The park has hosted many live music performances and music festivals including: the Irish-themed Fleadh (Irish for 'festival'; 1990–2003), Great Xpectations Festival (1993), Big Gay Out (2004–2005), Rise Festival (2006–2010) and Wireless Festival (2014–2019, 2022–).

By the 2010s, the number of live festivals decreased, as local council finances were stretched thin. Furthermore, there were the issues of damaged park property and yellowing, unsightly grass, as well as no-entry blockades due to the special events. Local residents would be inconvenienced and prevented from accessing select areas and thoroughfares of the park, often for several days at a time, during the run of a festival. Local MP David Lammy went as far as to say: "There are parts of the park that look like the Serengeti—a bald dust bowl where there was once grass."

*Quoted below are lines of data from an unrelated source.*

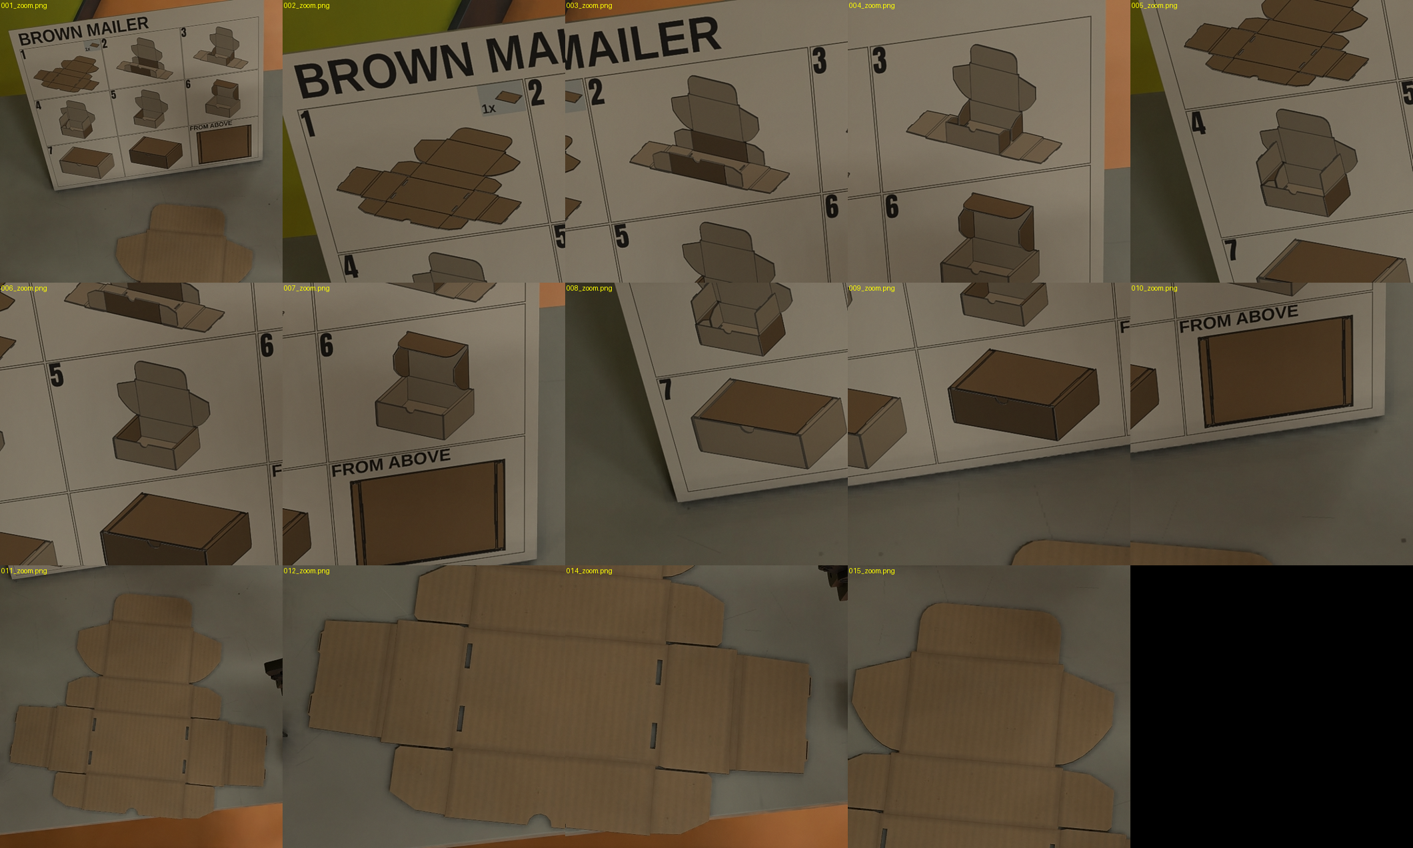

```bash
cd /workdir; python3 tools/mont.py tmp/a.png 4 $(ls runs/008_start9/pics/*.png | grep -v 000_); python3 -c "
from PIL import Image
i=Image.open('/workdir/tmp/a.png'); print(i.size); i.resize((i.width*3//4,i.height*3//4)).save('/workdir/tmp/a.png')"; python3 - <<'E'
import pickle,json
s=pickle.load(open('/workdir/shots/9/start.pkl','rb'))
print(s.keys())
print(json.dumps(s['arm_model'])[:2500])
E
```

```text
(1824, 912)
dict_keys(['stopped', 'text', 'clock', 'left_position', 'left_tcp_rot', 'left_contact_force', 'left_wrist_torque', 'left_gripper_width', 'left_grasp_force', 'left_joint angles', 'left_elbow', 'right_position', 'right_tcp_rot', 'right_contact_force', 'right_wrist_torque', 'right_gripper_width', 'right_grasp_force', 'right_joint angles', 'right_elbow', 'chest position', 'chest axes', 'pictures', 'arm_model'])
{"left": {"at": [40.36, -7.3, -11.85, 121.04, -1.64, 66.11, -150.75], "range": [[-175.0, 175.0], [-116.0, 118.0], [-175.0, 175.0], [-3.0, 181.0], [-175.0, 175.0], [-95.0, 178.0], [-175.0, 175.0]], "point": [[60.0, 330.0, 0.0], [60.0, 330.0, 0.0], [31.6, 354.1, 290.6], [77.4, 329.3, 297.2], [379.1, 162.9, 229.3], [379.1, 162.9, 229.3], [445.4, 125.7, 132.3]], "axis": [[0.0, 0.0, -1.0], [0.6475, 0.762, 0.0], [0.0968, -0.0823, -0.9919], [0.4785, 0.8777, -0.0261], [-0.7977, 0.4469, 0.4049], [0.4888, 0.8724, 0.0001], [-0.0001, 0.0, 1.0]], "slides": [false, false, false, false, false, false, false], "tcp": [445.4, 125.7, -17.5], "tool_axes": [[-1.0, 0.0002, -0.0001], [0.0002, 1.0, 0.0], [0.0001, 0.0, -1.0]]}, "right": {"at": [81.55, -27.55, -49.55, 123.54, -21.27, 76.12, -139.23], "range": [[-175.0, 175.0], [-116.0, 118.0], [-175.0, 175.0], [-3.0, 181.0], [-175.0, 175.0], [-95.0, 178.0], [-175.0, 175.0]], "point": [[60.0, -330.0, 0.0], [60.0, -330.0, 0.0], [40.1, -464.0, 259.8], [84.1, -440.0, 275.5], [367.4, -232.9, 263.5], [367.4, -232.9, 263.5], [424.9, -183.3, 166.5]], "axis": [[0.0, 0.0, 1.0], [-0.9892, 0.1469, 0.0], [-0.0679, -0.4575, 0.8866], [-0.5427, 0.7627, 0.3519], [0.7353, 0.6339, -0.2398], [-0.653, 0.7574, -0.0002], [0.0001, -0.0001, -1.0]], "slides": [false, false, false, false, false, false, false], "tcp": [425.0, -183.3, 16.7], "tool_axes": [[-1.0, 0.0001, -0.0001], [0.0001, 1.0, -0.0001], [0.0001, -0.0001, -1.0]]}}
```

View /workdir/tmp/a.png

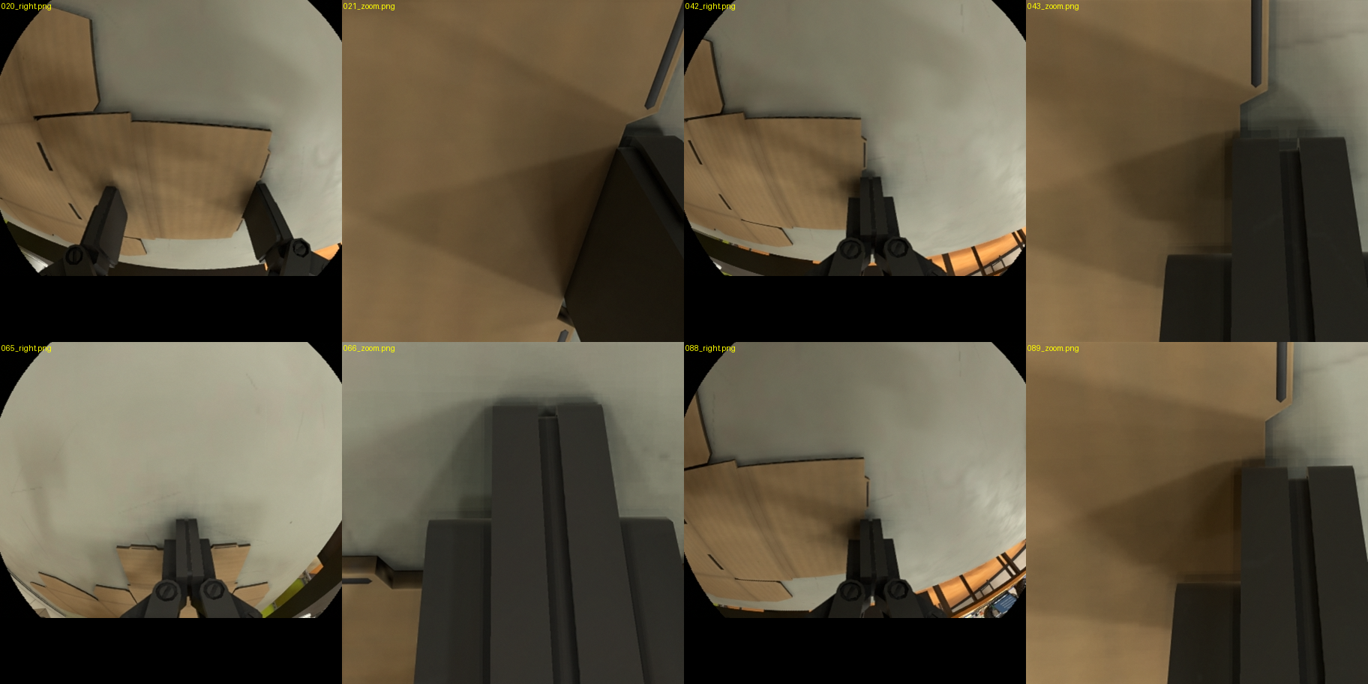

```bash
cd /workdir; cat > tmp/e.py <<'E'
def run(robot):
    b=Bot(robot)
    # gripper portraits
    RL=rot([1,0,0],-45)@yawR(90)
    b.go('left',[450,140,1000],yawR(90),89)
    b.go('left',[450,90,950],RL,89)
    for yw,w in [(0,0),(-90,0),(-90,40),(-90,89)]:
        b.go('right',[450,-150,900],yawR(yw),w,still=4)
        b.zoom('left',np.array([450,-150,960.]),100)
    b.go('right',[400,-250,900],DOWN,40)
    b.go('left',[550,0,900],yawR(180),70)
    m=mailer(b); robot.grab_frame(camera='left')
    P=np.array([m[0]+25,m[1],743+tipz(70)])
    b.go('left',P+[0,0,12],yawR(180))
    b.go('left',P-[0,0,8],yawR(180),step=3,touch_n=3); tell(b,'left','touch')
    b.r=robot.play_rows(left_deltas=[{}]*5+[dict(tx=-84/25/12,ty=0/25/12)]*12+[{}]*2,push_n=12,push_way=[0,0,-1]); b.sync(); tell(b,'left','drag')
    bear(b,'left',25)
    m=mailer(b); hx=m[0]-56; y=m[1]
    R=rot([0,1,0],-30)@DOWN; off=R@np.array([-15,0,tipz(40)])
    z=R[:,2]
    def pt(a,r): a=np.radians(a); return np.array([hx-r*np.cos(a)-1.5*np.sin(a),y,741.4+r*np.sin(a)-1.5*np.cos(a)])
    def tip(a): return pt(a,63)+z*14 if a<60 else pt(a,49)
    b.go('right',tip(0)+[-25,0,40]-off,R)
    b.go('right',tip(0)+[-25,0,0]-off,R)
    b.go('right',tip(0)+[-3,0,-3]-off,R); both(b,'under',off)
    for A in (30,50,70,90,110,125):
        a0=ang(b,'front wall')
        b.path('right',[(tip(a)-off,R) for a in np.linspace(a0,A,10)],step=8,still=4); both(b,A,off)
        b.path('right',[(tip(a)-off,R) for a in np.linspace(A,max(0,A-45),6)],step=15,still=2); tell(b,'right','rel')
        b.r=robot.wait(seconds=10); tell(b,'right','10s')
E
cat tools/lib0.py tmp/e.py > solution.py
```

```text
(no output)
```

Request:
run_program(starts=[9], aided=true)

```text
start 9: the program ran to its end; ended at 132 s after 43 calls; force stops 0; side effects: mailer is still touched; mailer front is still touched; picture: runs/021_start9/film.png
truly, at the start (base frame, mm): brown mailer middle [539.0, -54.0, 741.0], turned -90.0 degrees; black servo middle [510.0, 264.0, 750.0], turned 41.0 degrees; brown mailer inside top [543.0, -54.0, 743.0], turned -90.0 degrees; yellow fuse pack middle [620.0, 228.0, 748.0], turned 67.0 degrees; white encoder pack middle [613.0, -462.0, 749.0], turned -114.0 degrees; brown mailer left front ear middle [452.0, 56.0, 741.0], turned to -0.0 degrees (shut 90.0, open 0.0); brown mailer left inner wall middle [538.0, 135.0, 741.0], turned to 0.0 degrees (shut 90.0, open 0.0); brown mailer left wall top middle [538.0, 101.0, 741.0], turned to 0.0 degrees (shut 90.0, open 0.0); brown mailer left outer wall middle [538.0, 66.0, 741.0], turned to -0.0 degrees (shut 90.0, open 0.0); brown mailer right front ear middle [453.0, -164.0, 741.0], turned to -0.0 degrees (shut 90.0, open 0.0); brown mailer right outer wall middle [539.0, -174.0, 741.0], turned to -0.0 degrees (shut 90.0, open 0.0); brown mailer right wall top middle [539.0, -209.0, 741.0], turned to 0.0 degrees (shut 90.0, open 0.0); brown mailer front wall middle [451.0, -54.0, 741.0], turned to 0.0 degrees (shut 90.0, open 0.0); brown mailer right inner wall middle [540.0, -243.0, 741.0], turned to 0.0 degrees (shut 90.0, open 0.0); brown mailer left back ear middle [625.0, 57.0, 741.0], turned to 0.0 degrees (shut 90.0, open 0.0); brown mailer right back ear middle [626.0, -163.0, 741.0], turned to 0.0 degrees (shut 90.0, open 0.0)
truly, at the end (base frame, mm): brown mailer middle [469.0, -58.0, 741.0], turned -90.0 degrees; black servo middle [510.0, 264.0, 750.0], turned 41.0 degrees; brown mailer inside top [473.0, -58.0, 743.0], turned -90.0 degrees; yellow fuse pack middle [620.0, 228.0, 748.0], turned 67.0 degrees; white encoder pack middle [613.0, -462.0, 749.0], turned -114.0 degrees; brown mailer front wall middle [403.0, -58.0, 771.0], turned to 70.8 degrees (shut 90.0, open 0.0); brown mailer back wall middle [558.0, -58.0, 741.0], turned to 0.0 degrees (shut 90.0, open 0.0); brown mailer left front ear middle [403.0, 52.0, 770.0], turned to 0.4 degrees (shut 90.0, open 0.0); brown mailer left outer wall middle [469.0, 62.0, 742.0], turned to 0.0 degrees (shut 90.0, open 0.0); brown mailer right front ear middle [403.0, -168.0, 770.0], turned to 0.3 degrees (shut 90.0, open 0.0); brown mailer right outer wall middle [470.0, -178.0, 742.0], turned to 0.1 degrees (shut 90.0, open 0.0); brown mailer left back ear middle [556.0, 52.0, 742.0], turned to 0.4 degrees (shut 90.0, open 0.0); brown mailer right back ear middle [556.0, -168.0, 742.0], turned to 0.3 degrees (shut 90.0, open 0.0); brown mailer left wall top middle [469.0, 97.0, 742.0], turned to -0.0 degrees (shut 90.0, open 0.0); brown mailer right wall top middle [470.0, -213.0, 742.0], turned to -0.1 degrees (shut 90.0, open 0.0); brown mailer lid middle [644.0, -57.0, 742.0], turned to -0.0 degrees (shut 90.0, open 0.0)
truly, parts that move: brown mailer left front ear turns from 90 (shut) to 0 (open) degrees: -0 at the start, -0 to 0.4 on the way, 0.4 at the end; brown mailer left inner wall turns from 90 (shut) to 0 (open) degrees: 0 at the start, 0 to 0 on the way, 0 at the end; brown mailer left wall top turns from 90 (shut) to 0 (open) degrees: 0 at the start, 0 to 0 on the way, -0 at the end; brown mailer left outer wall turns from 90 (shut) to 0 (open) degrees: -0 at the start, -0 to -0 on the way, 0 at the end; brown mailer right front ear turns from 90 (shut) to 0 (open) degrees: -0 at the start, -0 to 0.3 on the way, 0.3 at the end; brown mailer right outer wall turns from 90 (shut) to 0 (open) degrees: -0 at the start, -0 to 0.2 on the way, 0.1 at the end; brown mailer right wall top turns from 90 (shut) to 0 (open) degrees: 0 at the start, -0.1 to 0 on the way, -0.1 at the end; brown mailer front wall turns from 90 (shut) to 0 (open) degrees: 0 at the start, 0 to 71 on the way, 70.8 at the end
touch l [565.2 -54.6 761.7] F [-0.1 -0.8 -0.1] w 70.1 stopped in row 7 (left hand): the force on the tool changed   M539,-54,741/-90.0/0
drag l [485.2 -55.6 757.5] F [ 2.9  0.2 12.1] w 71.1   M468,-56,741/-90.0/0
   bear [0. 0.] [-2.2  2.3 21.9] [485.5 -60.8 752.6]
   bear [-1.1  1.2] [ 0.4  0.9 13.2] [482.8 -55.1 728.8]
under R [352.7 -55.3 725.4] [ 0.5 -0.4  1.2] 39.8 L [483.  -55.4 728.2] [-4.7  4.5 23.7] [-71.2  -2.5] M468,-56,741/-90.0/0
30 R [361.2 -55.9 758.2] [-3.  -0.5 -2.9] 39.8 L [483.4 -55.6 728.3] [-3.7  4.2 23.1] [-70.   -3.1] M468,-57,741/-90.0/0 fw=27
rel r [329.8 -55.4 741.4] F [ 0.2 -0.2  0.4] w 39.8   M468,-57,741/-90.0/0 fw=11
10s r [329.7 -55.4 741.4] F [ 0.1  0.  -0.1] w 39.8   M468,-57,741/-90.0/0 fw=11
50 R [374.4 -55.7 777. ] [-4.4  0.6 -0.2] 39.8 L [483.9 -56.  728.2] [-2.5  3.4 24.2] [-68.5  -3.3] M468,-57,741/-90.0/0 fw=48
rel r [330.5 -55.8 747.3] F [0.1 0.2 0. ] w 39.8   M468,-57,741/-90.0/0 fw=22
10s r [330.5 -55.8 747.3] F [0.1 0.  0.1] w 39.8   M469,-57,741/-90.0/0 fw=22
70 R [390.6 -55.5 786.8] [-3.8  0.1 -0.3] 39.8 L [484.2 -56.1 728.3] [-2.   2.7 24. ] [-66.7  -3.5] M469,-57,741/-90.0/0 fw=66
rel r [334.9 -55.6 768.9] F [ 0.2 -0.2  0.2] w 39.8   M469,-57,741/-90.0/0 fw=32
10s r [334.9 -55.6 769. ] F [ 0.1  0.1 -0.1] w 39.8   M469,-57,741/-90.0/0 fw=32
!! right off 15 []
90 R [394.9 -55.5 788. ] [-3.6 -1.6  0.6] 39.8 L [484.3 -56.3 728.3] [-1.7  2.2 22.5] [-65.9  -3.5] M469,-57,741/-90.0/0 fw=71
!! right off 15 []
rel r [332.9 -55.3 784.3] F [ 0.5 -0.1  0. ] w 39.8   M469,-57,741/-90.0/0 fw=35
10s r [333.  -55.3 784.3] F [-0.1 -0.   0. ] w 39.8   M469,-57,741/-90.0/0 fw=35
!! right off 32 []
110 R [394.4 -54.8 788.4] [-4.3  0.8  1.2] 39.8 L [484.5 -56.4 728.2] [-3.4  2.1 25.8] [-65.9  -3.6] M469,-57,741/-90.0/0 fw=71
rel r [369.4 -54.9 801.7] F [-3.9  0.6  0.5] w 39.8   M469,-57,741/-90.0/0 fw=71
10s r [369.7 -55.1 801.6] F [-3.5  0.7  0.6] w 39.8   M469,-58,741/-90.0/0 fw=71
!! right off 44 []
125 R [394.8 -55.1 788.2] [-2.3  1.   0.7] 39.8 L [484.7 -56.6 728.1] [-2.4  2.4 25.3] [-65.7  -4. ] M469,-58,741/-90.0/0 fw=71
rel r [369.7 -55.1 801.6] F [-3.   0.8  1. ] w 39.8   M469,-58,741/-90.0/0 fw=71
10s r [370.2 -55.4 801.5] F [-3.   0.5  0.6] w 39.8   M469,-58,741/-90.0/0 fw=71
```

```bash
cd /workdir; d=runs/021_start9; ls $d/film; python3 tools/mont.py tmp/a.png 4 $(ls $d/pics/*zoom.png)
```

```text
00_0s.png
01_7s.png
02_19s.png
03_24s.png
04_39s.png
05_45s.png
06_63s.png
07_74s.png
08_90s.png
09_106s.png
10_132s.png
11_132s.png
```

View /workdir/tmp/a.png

A local group, The Friends of Finsbury Park, (unsuccessfully) took Haringey Council to the High Court in a bid to stop future large, live music events. "The group had contended the council had no right to grant the festival permission under the Greater London Parks and Open Spaces Act 1967, claiming Haringey's actions were unlawful because the event shuts off 27 per cent of the park when the maximum permitted by legislation is 10 per cent." They lost the case, but the decision made it abundantly clear that the council held Finsbury Park in trust, and that any funds raised in the park from events must be used for the park itself. This somewhat reduced the number of events in the park, moving forward, but also allowed for more rational investments to be made in improving the park (e.g., maintaining the property, new playgrounds, refreshing the Richard Hope play space, etc.).

===Filming===
Finsbury Park has been used as a filming location for music videos such as Groove Armada's "Song 4 Mutya", feature films such as Rachid Bouchareb's London River and TV programmes such as Silent Witness.